A survival analysis was performed for all patients with lung adenocarcinoma (paraffin blocks, 22 cases; TMA, 80 cases) using the Kaplan-Meier method. The follow-up periods ranged between 4 and 157 months. To evaluate the association between Lgr5 expression in lung adenocarcinoma cells and the clinicopathological parameters, the data from the patients was summarized in Table I. Lgr5 expression was not associated with tumor size (P=0.075). In addition, no significant association was observed between Lgr5 expression and age, gender, tumor invasion or lymph node metastasis. However, Lgr5 expression was associated with TNM stage (P=0.026).
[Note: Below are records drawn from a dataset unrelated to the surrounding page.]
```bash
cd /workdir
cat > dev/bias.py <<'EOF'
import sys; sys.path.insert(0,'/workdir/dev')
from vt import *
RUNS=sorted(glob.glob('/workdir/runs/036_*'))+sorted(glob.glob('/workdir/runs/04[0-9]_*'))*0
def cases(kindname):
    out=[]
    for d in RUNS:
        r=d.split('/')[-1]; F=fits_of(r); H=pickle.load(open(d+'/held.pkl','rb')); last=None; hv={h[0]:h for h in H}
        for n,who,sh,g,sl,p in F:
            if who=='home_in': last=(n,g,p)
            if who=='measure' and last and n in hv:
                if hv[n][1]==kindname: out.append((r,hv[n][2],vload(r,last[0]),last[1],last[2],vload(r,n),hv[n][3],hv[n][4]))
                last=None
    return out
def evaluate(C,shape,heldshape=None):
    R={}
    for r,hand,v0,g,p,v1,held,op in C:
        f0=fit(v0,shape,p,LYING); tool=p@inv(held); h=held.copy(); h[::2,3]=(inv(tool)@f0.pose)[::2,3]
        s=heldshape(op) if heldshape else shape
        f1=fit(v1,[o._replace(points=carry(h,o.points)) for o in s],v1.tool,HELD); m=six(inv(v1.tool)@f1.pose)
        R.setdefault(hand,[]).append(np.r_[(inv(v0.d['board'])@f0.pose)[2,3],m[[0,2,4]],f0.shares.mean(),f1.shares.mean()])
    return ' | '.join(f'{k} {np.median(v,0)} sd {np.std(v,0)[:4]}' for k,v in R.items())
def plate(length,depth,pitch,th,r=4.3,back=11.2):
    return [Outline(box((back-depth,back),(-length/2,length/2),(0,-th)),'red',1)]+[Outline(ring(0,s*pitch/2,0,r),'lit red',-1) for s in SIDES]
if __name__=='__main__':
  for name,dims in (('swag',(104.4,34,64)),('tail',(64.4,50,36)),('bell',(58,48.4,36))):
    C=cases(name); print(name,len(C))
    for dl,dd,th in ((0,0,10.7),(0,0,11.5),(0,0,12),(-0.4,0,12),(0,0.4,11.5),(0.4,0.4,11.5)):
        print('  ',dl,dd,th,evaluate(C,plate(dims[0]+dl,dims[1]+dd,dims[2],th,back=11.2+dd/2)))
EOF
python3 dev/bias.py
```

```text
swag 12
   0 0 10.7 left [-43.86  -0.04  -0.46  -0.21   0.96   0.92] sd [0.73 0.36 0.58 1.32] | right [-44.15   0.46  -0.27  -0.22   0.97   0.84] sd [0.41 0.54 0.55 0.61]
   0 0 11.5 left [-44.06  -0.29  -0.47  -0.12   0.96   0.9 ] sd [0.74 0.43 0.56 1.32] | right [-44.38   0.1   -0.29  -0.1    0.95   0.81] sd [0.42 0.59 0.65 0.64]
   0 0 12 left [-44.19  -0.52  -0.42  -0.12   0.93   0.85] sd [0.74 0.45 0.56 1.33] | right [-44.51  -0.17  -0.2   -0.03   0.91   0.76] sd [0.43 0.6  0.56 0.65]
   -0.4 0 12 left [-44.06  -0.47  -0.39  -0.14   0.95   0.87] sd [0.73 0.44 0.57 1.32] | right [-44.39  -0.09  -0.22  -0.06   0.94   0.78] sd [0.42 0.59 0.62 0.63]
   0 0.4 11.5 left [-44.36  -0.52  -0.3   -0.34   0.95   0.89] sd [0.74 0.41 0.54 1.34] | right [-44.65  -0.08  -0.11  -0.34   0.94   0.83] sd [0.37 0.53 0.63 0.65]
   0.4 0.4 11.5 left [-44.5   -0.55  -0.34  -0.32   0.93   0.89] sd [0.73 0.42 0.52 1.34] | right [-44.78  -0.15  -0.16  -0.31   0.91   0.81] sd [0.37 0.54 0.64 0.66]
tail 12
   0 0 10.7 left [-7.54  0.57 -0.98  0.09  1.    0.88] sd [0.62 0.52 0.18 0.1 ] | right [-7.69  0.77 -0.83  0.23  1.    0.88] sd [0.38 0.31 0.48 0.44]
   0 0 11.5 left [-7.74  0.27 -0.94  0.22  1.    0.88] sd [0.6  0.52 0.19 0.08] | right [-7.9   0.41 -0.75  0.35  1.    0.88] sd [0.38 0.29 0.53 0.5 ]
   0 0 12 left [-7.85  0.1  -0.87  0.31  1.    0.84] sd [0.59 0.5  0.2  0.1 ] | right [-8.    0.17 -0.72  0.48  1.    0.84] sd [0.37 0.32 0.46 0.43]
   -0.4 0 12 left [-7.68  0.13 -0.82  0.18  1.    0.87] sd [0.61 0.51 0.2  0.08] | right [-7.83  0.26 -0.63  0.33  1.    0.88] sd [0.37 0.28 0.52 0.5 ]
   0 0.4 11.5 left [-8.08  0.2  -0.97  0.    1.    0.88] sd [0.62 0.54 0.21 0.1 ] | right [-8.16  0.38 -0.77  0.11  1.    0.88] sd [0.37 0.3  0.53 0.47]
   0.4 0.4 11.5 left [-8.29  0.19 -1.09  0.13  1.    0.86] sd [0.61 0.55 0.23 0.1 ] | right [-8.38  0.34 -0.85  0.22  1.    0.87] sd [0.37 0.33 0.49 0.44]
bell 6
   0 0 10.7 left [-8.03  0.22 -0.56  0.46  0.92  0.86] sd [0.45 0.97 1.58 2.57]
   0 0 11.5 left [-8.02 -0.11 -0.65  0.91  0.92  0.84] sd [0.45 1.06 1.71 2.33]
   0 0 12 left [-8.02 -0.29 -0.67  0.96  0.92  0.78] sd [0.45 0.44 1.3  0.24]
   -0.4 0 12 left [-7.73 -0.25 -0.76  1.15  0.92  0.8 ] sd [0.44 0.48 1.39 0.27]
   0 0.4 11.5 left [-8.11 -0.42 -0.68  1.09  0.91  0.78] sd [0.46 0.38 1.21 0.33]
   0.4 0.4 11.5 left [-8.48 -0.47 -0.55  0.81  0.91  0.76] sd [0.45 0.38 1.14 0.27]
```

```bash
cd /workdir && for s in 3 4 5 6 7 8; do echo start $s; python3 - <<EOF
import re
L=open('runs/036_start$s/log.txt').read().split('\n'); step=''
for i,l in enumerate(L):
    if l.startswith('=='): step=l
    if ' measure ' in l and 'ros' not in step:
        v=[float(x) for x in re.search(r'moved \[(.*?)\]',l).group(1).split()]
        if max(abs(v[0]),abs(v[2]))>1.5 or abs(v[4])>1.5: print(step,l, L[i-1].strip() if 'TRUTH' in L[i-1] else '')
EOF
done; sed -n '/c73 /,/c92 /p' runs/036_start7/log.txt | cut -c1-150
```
Additionally, the median survival was 30.5 months for patients in the Lgr5-negative group (n=55) and 12 months (n=47) for patients in the Lgr5-positive group, which indicated a significantly poorer survival rate of the Lgr5-positive group compared with the Lgr5-negative group (P=0.033). Next, univariable and multivariable analyses were performed to assess the effect of Lgr5 expression on survival. A Cox proportional hazards regression model was subsequently applied and the effect of Lgr5 on survival was estimated. The crude hazard ratio (HR) of the Lgr5-positive tumors compared with the Lgr5-negative tumors was 1.618 [95% confidence interval (CI), 1.06–2.48; P=0.027]. To estimate the independent pro-diagnostic effect of Lgr5 on survival, the present study adjusted for confounding factors. The present study involved 59 lung adenocarcinoma patients with lung cancer-associated mortalities and 5 variables that were included in the multivariate regression model. To determine whether Lgr5 expression was a single variable and not a potential confounding factor, a propensity score was applied. The five variables were clinicopathological factors, including age, tumor size, TNM stage, tumor invasion and metastasis. The adjusted HR of the Lgr5-positive group was 0.396 (95% CI, −0.28–1.06; P=0.15) compared with the Lgr5-negative group, which suggested that Lgr5 expression is not an independent risk factor for poorer survival (Table II).